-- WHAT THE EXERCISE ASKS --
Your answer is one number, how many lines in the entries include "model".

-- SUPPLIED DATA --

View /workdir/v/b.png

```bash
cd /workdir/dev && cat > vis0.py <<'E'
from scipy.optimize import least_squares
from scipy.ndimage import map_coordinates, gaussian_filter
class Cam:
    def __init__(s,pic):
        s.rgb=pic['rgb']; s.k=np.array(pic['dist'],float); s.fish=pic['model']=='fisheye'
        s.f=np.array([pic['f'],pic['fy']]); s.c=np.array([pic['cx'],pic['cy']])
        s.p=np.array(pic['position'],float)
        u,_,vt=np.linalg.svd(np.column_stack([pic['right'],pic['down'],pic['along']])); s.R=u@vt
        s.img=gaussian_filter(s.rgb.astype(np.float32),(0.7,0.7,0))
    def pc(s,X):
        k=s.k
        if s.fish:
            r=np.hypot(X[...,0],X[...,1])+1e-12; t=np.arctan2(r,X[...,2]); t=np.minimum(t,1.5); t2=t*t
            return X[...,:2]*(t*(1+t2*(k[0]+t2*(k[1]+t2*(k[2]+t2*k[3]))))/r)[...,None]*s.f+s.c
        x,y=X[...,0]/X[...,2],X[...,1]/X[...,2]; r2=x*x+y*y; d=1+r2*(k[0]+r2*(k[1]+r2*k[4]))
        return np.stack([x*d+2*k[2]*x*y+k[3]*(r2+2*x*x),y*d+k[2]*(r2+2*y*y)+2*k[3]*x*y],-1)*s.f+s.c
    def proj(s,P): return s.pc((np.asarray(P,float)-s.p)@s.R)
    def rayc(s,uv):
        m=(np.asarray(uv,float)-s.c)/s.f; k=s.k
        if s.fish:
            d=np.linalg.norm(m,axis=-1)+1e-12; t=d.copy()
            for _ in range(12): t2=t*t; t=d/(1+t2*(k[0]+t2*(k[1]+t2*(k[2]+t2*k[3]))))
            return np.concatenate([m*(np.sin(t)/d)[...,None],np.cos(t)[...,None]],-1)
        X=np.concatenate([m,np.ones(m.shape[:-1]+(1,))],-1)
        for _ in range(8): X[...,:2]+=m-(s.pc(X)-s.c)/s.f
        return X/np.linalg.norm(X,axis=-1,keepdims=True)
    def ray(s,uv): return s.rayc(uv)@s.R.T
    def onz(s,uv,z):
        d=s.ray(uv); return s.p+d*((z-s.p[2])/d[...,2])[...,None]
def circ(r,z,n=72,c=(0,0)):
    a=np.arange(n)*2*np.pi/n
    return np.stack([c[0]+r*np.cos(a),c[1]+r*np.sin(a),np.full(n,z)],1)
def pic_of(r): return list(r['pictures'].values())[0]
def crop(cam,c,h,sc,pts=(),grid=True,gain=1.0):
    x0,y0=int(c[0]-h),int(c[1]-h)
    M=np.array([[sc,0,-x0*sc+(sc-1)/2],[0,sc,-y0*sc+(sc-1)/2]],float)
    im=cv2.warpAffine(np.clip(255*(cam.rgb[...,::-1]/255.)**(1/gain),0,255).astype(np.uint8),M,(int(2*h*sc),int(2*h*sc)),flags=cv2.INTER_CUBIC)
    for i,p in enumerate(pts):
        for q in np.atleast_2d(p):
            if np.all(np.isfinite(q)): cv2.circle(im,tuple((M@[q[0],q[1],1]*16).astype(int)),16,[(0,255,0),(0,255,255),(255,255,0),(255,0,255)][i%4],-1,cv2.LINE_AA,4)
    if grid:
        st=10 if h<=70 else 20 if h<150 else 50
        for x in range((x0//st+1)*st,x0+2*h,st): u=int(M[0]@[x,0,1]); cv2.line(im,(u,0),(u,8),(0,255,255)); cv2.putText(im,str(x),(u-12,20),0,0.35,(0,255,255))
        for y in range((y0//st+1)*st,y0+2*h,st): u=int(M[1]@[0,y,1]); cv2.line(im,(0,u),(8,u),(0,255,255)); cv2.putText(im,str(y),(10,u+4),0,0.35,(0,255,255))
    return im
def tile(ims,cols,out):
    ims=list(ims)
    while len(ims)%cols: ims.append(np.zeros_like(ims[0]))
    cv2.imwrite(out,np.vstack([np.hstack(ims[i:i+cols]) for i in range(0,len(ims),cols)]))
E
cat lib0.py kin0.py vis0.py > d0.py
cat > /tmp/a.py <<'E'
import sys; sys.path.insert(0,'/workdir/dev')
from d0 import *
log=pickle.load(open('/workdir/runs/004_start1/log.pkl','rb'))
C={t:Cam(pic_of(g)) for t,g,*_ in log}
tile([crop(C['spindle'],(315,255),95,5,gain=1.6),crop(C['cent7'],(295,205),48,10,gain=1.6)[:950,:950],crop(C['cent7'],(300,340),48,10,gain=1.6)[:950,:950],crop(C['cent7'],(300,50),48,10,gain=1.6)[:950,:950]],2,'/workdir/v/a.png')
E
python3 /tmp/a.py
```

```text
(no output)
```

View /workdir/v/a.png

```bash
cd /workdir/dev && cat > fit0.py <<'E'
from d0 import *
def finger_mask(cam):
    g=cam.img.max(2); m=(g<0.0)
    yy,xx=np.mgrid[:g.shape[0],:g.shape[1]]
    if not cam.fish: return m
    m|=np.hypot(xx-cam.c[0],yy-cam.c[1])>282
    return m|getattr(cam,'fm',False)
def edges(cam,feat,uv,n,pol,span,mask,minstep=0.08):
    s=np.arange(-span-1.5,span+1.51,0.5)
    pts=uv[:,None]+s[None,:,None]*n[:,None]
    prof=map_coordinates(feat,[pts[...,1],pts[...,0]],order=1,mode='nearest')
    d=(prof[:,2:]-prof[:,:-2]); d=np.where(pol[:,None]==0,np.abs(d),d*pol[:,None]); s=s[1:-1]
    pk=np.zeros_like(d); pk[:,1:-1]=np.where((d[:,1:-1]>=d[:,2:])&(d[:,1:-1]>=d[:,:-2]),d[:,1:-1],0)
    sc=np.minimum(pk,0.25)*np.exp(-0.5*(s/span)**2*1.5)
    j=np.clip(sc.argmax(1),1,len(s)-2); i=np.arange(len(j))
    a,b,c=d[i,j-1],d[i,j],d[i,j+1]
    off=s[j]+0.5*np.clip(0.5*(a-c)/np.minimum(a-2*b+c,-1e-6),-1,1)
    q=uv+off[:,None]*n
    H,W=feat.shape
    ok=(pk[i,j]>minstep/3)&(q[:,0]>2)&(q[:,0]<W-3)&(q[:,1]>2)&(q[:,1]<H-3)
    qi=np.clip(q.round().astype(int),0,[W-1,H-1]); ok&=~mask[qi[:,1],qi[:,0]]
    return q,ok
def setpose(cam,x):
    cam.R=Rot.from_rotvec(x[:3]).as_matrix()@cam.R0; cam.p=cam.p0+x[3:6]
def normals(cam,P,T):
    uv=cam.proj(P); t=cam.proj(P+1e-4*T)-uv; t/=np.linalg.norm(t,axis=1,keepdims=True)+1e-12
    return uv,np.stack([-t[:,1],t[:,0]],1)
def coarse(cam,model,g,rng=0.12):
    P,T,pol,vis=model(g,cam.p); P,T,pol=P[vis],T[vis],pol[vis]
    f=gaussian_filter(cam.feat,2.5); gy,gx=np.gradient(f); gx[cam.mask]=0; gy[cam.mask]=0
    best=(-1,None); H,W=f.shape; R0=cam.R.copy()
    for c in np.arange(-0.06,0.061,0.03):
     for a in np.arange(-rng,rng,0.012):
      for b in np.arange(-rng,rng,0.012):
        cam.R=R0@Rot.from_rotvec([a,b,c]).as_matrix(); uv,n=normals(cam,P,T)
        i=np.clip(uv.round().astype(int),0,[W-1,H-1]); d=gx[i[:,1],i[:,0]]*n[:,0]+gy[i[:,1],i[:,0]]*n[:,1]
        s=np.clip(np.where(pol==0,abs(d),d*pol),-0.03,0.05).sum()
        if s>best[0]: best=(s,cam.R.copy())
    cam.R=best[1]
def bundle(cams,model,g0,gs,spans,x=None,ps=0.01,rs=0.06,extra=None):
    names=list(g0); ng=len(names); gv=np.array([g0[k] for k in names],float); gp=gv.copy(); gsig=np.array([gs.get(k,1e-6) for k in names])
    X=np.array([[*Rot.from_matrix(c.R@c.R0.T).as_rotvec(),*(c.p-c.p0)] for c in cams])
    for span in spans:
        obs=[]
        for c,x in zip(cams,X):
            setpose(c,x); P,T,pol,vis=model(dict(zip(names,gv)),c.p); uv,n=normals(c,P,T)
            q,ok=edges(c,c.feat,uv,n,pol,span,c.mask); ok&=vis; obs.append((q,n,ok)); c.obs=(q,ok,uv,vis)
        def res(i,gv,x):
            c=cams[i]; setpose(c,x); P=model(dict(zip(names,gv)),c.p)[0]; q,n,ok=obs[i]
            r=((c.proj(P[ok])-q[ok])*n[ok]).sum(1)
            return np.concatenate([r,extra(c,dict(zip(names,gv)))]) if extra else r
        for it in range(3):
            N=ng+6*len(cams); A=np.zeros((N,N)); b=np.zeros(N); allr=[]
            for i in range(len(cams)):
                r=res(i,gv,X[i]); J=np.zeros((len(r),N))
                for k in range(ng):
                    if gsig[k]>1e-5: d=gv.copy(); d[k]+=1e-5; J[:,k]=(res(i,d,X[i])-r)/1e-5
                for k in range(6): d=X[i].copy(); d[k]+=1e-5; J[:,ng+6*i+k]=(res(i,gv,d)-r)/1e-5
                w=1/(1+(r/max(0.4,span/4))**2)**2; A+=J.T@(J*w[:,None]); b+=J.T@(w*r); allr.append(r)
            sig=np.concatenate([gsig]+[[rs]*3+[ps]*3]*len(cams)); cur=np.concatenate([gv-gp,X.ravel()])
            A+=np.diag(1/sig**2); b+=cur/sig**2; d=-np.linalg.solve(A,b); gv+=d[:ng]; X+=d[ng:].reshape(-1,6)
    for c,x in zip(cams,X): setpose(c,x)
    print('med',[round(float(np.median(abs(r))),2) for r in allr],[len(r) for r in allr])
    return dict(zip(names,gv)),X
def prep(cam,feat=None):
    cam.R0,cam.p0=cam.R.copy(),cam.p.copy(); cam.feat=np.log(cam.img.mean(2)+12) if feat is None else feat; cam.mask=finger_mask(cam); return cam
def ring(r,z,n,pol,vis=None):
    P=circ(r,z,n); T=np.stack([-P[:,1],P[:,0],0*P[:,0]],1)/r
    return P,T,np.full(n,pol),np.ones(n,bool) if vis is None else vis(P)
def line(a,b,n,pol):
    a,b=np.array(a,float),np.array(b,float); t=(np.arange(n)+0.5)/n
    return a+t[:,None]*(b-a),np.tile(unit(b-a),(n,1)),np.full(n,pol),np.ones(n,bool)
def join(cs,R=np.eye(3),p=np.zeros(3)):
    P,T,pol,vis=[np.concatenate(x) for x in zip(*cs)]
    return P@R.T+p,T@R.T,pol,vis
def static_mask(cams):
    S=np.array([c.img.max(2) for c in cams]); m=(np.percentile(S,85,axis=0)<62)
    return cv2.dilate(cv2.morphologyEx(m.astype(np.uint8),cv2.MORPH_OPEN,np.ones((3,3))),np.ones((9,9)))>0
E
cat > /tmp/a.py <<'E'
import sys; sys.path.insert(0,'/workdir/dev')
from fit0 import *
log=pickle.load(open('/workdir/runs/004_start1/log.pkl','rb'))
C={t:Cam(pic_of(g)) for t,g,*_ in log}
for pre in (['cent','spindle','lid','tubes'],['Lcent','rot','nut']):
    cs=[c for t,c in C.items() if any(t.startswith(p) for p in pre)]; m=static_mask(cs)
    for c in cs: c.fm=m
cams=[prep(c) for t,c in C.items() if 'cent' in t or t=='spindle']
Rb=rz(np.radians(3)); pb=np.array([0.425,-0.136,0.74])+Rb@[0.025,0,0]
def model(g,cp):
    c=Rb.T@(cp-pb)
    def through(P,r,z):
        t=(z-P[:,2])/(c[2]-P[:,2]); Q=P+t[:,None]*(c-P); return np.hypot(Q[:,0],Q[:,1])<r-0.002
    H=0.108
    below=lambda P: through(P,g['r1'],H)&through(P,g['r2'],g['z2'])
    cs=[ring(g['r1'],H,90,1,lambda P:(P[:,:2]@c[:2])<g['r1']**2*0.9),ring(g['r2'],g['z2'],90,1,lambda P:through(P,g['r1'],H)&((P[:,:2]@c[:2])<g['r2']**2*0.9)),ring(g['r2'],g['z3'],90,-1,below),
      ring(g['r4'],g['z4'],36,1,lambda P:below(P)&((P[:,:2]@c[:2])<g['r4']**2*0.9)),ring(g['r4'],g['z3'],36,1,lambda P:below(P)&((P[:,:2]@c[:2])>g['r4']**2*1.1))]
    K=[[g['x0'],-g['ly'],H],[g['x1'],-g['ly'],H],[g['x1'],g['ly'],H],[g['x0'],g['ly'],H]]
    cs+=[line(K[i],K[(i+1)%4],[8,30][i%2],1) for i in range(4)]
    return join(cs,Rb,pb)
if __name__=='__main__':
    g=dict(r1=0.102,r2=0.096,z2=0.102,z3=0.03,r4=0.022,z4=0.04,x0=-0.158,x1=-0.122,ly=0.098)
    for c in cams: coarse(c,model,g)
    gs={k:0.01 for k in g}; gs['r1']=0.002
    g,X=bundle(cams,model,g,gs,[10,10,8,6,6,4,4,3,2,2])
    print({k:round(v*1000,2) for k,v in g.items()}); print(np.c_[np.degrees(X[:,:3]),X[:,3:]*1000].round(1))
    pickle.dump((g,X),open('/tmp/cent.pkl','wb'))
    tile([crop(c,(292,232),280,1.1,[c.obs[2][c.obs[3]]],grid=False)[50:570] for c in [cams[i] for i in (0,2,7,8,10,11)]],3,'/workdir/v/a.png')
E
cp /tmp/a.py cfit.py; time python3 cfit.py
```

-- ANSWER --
9